Farhat Abbas telah menyiapkan sejumlah bukti dan saksi saat akan diperiksa sebagai pelapor terkait kasus dugaan pornografi yang menyeret nama Hotman Paris Hutapea.
- Lailatul Maghfiroh
- Rabu, 07 Agustus 2019 - 09:28 WIB
WowKeren - Farhat Abbas mengabarkan bahwa hari ini, Rabu (7/8) akan mendatangi Polda Metro Jaya untuk memenuhi panggilan polisi. Kehadirannya tersebut tak lain untuk melakukan pemeriksaan dirinya sebagai pelapor terkait kasus dugaan pornografi yang menyeret nama Hotman Paris Hutapea.
“Teman-teman besok jam dua,” ujar Farhat pada video postingannya di Instagram. “Farhat Abbas akan diperiksa sebagai pelapor akun HP official kasus penyebaran konten asusila, porno, blue film, nah itu yang disayembarakannya bukan dia yang main, tapi akun ini yang memposting, jadi ini merusak bangsa.”
Selain itu, Farhat juga mengaku telah menyiapkan sejumlah barang bukti terkait apa yang ia laporkan ke kantor polisi. “Alhamdulillah saya dipanggil Polda Metro Jaya dan kita bawa barang bukti ya, bawa saksi juga sekalian, kemudian rekaman-rekaman video blue filmnya ter-capture dari rekaman video itu,” papar Farhat.
Lebih lanjut, Farhat juga berharap agar pihak kepolisian dapat bertindak cepat dan tegas dalam menangani kasus yang ia laporkan ini. Mengingat sebelumnya polisi juga secara cepat menetapkan status tersangka pada kasus “Ikan Asin” yang dilaporkan oleh Hotman.
“Kita harapkan mudah-mudahan setelah saya diperiksa 10 hari polisi bisa menetapkan status tersangka, menangkap dan memenjarakan orang yang memposting itu,” ujar Farhat. “Apresiasi, cepet banget, kalau memang polisi profesional ya bagaimana memperlakukan Pablo dan Rey ya harusnya perlakukan juga terhadap yang melakukan asusila itu, mantap deh.”

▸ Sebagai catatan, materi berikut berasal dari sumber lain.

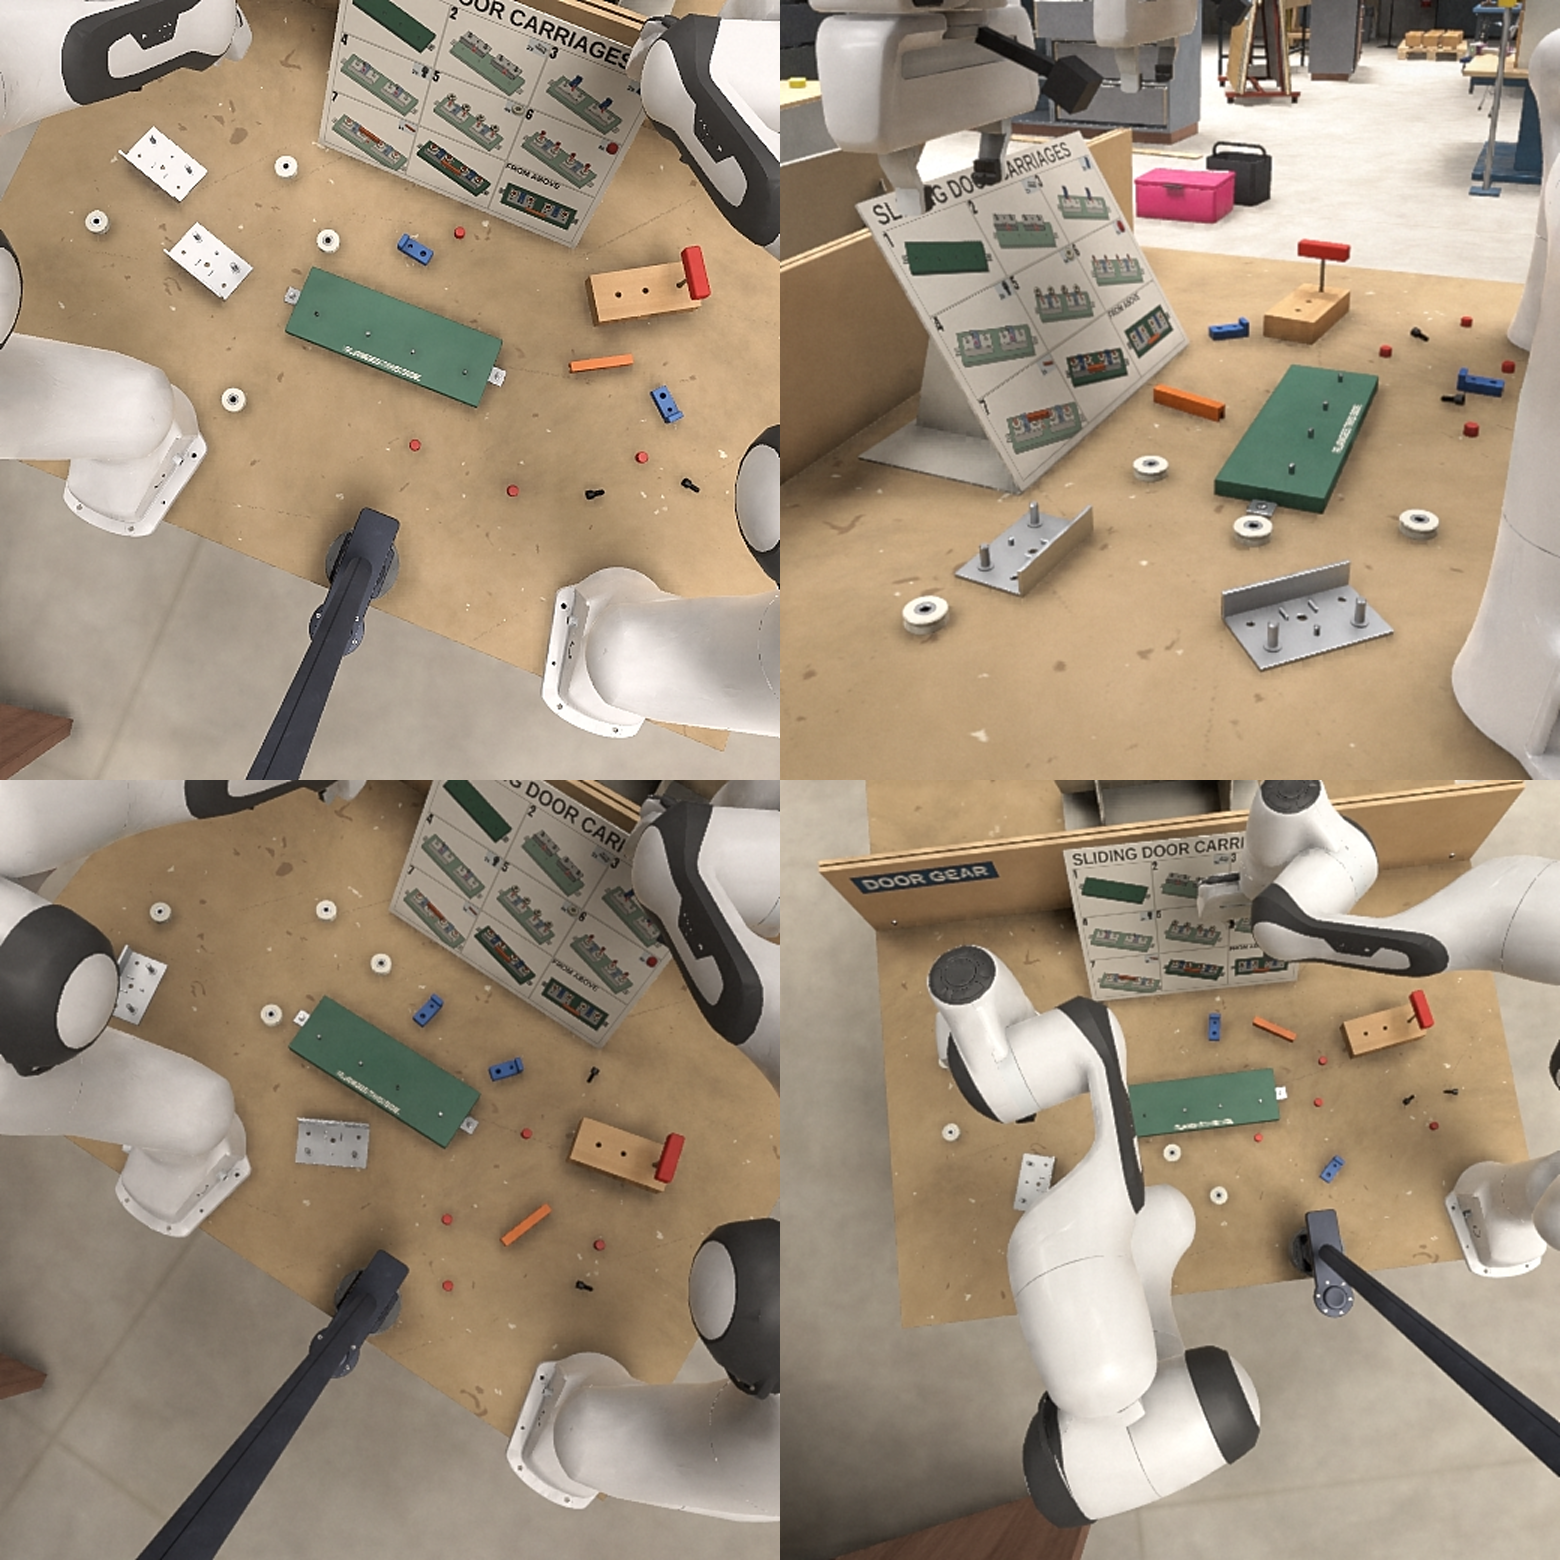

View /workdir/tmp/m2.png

Tak hanya itu, Farhat juga telah menyiapkan sejumlah saksi untuk memperkuat laporannya tersebut. Sehingga ia meyakini bahwa semua bukti-bukti yang telah terkumpul menjadi sangat kuat untuk segera menetapkan status Hotman sebagai tersangka.
“Udah kuat semua, lengkap, sampai dia ngadu ke siapa, curhat ke siapa, saya tahu,” tegas Farhat. “Ada puluhan saksi, sebagian juga orang yang mungkin pernah dia hina bodoh-bodoh, tolol-tolol, sama dia bisa juga, kemudian orang tolol bisa memenjarakan itu bisa.”